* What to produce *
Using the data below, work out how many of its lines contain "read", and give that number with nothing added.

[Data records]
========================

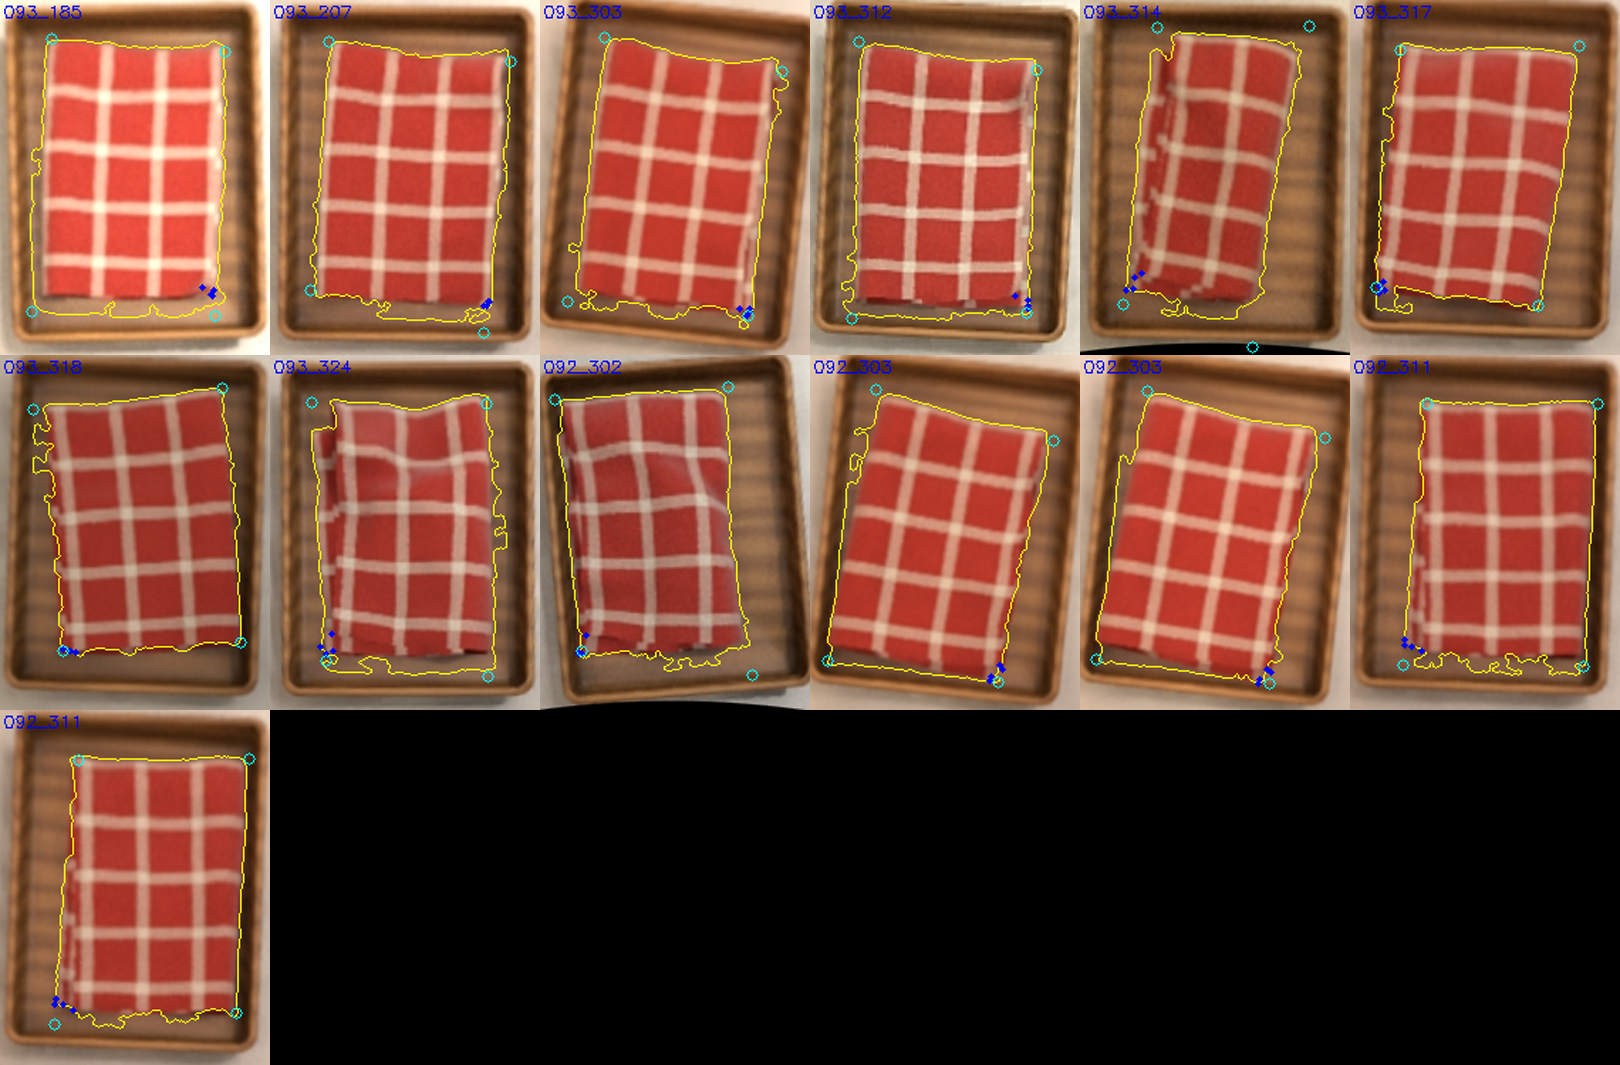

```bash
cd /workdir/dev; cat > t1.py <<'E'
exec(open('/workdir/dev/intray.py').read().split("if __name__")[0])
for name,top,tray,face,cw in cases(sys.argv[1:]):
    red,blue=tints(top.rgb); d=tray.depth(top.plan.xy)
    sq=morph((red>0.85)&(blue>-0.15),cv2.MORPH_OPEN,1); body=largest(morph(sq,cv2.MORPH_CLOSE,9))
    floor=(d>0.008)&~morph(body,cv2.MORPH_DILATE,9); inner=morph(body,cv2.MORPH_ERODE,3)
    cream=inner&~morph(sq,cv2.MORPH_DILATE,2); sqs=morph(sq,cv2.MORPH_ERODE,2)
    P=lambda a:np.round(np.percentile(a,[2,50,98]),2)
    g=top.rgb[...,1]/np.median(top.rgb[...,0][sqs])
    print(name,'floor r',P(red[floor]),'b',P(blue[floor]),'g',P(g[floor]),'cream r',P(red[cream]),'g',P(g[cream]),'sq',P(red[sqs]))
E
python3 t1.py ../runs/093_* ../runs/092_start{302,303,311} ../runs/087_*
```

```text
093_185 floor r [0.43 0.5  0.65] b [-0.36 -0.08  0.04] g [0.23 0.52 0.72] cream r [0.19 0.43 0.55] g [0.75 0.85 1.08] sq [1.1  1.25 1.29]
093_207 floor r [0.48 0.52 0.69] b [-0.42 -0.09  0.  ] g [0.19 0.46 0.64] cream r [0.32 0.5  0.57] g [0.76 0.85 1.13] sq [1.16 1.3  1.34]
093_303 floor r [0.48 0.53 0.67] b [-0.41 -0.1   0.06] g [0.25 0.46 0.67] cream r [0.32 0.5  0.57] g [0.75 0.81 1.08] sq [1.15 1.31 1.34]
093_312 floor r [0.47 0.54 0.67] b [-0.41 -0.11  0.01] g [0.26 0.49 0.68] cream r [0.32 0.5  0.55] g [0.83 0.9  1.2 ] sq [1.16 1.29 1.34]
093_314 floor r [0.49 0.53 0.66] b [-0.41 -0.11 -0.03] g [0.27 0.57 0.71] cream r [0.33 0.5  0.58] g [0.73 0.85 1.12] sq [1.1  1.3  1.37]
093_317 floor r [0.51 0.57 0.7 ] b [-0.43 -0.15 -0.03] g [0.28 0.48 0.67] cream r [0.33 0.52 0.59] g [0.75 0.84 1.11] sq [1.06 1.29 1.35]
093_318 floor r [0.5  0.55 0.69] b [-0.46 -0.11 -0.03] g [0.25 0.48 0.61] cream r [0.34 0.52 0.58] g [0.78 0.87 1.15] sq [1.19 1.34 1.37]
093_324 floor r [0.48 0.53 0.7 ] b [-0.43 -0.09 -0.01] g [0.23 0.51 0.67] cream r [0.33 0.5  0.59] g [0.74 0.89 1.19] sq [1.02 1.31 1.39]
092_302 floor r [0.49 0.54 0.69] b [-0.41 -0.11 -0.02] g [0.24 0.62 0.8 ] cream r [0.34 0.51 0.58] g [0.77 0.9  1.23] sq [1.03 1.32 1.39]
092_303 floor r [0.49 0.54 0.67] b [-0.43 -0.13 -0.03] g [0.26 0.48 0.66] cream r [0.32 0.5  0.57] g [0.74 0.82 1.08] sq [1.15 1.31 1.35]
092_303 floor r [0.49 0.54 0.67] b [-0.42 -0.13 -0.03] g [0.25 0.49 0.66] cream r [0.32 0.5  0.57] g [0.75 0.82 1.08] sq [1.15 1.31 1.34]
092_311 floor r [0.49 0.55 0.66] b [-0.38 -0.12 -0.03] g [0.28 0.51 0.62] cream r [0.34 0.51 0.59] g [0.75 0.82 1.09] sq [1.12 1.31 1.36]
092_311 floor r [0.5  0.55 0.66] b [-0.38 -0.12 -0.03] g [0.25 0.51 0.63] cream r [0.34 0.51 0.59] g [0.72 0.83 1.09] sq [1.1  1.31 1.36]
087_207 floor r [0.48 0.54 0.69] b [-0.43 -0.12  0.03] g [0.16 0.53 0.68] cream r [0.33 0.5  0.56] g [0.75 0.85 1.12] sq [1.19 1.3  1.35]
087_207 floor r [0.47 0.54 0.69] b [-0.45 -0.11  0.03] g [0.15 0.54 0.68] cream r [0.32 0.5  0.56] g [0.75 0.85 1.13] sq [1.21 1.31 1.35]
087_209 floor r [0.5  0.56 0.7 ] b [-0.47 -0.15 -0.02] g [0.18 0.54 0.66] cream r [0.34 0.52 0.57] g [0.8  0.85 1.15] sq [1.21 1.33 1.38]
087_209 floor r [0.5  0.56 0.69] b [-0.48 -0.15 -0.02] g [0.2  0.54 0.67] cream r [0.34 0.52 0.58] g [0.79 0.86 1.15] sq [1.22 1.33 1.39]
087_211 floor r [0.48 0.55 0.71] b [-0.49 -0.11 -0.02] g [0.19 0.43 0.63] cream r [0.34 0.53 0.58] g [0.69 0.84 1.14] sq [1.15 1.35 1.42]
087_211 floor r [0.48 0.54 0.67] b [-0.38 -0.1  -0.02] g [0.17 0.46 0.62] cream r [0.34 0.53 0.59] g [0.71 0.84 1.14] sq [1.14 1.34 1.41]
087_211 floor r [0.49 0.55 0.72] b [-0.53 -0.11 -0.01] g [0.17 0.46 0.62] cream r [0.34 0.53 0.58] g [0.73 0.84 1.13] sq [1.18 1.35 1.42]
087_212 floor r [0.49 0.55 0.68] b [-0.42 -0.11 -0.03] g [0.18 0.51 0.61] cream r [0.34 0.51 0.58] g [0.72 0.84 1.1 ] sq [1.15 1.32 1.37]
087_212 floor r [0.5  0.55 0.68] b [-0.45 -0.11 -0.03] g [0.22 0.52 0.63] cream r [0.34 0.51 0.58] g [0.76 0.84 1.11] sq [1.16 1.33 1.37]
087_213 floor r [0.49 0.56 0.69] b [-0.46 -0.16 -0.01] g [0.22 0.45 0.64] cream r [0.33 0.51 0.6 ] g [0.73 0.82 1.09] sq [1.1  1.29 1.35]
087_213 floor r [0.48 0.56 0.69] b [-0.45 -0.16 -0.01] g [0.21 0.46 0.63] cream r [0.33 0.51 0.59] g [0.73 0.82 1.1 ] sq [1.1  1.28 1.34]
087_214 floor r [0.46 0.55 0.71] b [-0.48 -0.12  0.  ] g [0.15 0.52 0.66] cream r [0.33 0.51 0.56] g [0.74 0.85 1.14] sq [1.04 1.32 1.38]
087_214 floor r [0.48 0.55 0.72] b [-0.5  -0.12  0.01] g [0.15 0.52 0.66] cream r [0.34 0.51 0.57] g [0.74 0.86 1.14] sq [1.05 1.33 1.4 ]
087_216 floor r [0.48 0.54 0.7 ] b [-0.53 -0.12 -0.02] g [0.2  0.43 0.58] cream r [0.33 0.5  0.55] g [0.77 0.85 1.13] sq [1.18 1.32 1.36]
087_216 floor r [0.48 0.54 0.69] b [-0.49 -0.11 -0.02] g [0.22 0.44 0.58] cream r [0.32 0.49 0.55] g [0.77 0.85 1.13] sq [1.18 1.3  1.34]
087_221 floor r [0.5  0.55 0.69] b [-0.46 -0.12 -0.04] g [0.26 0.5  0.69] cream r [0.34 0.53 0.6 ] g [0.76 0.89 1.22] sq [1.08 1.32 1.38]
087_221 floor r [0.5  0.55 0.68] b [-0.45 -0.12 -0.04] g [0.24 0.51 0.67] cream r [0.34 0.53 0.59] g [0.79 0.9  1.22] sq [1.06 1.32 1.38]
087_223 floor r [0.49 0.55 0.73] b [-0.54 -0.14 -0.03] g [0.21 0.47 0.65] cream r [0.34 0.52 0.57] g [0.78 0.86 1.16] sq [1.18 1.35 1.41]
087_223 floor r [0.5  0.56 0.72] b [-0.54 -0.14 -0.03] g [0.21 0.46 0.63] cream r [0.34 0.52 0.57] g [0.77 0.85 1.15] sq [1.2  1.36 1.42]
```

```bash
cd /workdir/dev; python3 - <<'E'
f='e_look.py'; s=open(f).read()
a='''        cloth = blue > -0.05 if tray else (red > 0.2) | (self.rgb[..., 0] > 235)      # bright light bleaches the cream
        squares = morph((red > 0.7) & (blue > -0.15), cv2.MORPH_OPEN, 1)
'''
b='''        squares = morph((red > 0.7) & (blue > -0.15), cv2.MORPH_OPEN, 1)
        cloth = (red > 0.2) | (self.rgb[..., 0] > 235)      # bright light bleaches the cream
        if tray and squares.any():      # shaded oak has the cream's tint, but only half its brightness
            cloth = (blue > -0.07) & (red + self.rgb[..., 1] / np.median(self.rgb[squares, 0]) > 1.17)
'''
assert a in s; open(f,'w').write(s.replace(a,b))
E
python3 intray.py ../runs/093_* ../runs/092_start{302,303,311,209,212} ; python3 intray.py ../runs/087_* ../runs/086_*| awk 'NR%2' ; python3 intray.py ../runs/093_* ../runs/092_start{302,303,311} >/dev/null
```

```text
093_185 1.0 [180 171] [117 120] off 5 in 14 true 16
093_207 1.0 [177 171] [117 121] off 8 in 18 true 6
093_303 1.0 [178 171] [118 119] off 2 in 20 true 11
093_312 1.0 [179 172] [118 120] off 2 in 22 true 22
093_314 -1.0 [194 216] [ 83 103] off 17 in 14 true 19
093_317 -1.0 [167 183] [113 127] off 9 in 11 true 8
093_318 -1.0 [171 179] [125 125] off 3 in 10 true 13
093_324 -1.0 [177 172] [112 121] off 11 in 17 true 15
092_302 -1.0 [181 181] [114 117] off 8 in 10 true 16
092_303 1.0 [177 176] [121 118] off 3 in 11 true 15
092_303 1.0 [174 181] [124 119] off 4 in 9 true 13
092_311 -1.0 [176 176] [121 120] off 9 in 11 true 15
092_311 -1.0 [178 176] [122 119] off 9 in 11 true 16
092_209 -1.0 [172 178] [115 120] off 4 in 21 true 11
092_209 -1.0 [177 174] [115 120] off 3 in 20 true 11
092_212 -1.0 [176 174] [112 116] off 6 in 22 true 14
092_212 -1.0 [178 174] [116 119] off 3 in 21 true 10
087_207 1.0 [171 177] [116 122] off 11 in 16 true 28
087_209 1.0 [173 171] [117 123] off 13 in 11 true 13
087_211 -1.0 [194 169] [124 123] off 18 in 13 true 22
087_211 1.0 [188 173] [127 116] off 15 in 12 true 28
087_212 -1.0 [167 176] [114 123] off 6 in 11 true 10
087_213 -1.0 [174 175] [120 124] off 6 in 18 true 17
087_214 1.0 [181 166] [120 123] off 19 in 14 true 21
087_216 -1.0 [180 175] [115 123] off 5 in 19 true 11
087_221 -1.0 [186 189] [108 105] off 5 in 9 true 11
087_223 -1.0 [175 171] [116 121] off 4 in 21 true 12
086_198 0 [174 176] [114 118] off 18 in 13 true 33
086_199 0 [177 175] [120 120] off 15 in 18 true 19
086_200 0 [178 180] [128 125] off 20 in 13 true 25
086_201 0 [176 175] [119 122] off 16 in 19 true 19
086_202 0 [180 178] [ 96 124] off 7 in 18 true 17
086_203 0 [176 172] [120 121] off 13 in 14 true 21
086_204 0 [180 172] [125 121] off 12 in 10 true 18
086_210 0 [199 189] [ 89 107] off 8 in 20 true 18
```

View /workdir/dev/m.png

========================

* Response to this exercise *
2